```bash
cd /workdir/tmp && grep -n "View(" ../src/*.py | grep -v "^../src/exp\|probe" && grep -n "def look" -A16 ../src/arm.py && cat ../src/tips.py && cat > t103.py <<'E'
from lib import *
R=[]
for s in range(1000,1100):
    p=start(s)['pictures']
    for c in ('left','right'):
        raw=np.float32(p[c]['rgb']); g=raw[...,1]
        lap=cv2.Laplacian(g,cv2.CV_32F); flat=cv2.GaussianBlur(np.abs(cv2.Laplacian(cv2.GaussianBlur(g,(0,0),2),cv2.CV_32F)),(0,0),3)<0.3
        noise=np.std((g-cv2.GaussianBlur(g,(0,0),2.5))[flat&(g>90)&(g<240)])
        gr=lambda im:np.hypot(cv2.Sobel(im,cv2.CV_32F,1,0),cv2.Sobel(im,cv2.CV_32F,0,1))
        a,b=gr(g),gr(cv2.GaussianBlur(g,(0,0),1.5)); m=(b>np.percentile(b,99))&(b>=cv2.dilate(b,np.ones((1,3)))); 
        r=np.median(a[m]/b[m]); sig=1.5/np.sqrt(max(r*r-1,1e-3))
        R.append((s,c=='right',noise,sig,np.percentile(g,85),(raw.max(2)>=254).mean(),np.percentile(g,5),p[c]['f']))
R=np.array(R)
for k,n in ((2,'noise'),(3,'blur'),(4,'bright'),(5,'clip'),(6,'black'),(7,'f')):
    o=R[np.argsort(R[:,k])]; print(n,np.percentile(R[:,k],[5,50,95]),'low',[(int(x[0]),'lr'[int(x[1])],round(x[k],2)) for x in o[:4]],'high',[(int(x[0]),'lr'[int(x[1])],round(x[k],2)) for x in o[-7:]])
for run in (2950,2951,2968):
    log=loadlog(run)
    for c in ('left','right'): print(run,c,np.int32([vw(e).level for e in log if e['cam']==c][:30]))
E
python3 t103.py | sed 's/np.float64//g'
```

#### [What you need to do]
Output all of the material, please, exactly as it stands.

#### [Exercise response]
```bash
cd /workdir/tmp && grep -n "View(" ../src/*.py | grep -v "^../src/exp\|probe" && grep -n "def look" -A16 ../src/arm.py && cat ../src/tips.py && cat > t103.py <<'E'
from lib import *
R=[]
for s in range(1000,1100):
    p=start(s)['pictures']
    for c in ('left','right'):
        raw=np.float32(p[c]['rgb']); g=raw[...,1]
        lap=cv2.Laplacian(g,cv2.CV_32F); flat=cv2.GaussianBlur(np.abs(cv2.Laplacian(cv2.GaussianBlur(g,(0,0),2),cv2.CV_32F)),(0,0),3)<0.3
        noise=np.std((g-cv2.GaussianBlur(g,(0,0),2.5))[flat&(g>90)&(g<240)])
        gr=lambda im:np.hypot(cv2.Sobel(im,cv2.CV_32F,1,0),cv2.Sobel(im,cv2.CV_32F,0,1))
        a,b=gr(g),gr(cv2.GaussianBlur(g,(0,0),1.5)); m=(b>np.percentile(b,99))&(b>=cv2.dilate(b,np.ones((1,3)))); 
        r=np.median(a[m]/b[m]); sig=1.5/np.sqrt(max(r*r-1,1e-3))
        R.append((s,c=='right',noise,sig,np.percentile(g,85),(raw.max(2)>=254).mean(),np.percentile(g,5),p[c]['f']))
R=np.array(R)
for k,n in ((2,'noise'),(3,'blur'),(4,'bright'),(5,'clip'),(6,'black'),(7,'f')):
    o=R[np.argsort(R[:,k])]; print(n,np.percentile(R[:,k],[5,50,95]),'low',[(int(x[0]),'lr'[int(x[1])],round(x[k],2)) for x in o[:4]],'high',[(int(x[0]),'lr'[int(x[1])],round(x[k],2)) for x in o[-7:]])
for run in (2950,2951,2968):
    log=loadlog(run)
    for c in ('left','right'): print(run,c,np.int32([vw(e).level for e in log if e['cam']==c][:30]))
E
python3 t103.py | sed 's/np.float64//g'
```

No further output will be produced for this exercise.